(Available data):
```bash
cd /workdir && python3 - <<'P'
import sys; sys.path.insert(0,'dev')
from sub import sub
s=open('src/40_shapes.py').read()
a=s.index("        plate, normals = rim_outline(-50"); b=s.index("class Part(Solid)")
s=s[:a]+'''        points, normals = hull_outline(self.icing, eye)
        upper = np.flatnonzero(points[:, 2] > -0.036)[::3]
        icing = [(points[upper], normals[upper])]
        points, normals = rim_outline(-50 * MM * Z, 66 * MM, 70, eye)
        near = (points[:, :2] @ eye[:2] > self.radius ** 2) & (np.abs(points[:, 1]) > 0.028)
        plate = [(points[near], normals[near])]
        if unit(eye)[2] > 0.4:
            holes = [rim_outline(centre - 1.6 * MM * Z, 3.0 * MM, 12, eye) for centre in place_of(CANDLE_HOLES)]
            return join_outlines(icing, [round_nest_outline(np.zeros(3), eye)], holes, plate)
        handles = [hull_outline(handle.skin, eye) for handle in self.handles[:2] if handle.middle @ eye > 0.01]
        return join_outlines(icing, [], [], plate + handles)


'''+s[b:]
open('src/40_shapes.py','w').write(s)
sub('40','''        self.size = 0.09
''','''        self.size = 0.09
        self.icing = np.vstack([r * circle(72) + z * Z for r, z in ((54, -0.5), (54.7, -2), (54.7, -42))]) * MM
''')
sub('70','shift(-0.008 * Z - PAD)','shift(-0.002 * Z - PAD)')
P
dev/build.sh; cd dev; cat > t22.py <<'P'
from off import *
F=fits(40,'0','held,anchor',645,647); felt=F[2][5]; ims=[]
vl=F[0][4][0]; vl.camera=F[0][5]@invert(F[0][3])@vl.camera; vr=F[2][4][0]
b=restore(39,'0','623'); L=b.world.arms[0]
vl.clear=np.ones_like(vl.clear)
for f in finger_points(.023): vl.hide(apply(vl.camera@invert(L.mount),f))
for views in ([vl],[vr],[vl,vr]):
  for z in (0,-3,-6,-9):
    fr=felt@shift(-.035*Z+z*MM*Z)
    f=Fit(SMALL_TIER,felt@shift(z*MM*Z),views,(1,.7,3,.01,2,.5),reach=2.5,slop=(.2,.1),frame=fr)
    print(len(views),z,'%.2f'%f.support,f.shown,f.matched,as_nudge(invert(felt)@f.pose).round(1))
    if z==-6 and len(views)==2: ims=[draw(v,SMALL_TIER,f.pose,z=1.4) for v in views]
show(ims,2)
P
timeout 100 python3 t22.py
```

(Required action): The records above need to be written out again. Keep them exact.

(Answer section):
```bash
cd /workdir && python3 - <<'P'
import sys; sys.path.insert(0,'dev')
from sub import sub
s=open('src/40_shapes.py').read()
a=s.index("        plate, normals = rim_outline(-50"); b=s.index("class Part(Solid)")
s=s[:a]+'''        points, normals = hull_outline(self.icing, eye)
        upper = np.flatnonzero(points[:, 2] > -0.036)[::3]
        icing = [(points[upper], normals[upper])]
        points, normals = rim_outline(-50 * MM * Z, 66 * MM, 70, eye)
        near = (points[:, :2] @ eye[:2] > self.radius ** 2) & (np.abs(points[:, 1]) > 0.028)
        plate = [(points[near], normals[near])]
        if unit(eye)[2] > 0.4:
            holes = [rim_outline(centre - 1.6 * MM * Z, 3.0 * MM, 12, eye) for centre in place_of(CANDLE_HOLES)]
            return join_outlines(icing, [round_nest_outline(np.zeros(3), eye)], holes, plate)
        handles = [hull_outline(handle.skin, eye) for handle in self.handles[:2] if handle.middle @ eye > 0.01]
        return join_outlines(icing, [], [], plate + handles)


'''+s[b:]
open('src/40_shapes.py','w').write(s)
sub('40','''        self.size = 0.09
''','''        self.size = 0.09
        self.icing = np.vstack([r * circle(72) + z * Z for r, z in ((54, -0.5), (54.7, -2), (54.7, -42))]) * MM
''')
sub('70','shift(-0.008 * Z - PAD)','shift(-0.002 * Z - PAD)')
P
dev/build.sh; cd dev; cat > t22.py <<'P'
from off import *
F=fits(40,'0','held,anchor',645,647); felt=F[2][5]; ims=[]
vl=F[0][4][0]; vl.camera=F[0][5]@invert(F[0][3])@vl.camera; vr=F[2][4][0]
b=restore(39,'0','623'); L=b.world.arms[0]
vl.clear=np.ones_like(vl.clear)
for f in finger_points(.023): vl.hide(apply(vl.camera@invert(L.mount),f))
for views in ([vl],[vr],[vl,vr]):
  for z in (0,-3,-6,-9):
    fr=felt@shift(-.035*Z+z*MM*Z)
    f=Fit(SMALL_TIER,felt@shift(z*MM*Z),views,(1,.7,3,.01,2,.5),reach=2.5,slop=(.2,.1),frame=fr)
    print(len(views),z,'%.2f'%f.support,f.shown,f.matched,as_nudge(invert(felt)@f.pose).round(1))
    if z==-6 and len(views)==2: ims=[draw(v,SMALL_TIER,f.pose,z=1.4) for v in views]
show(ims,2)
P
timeout 100 python3 t22.py
```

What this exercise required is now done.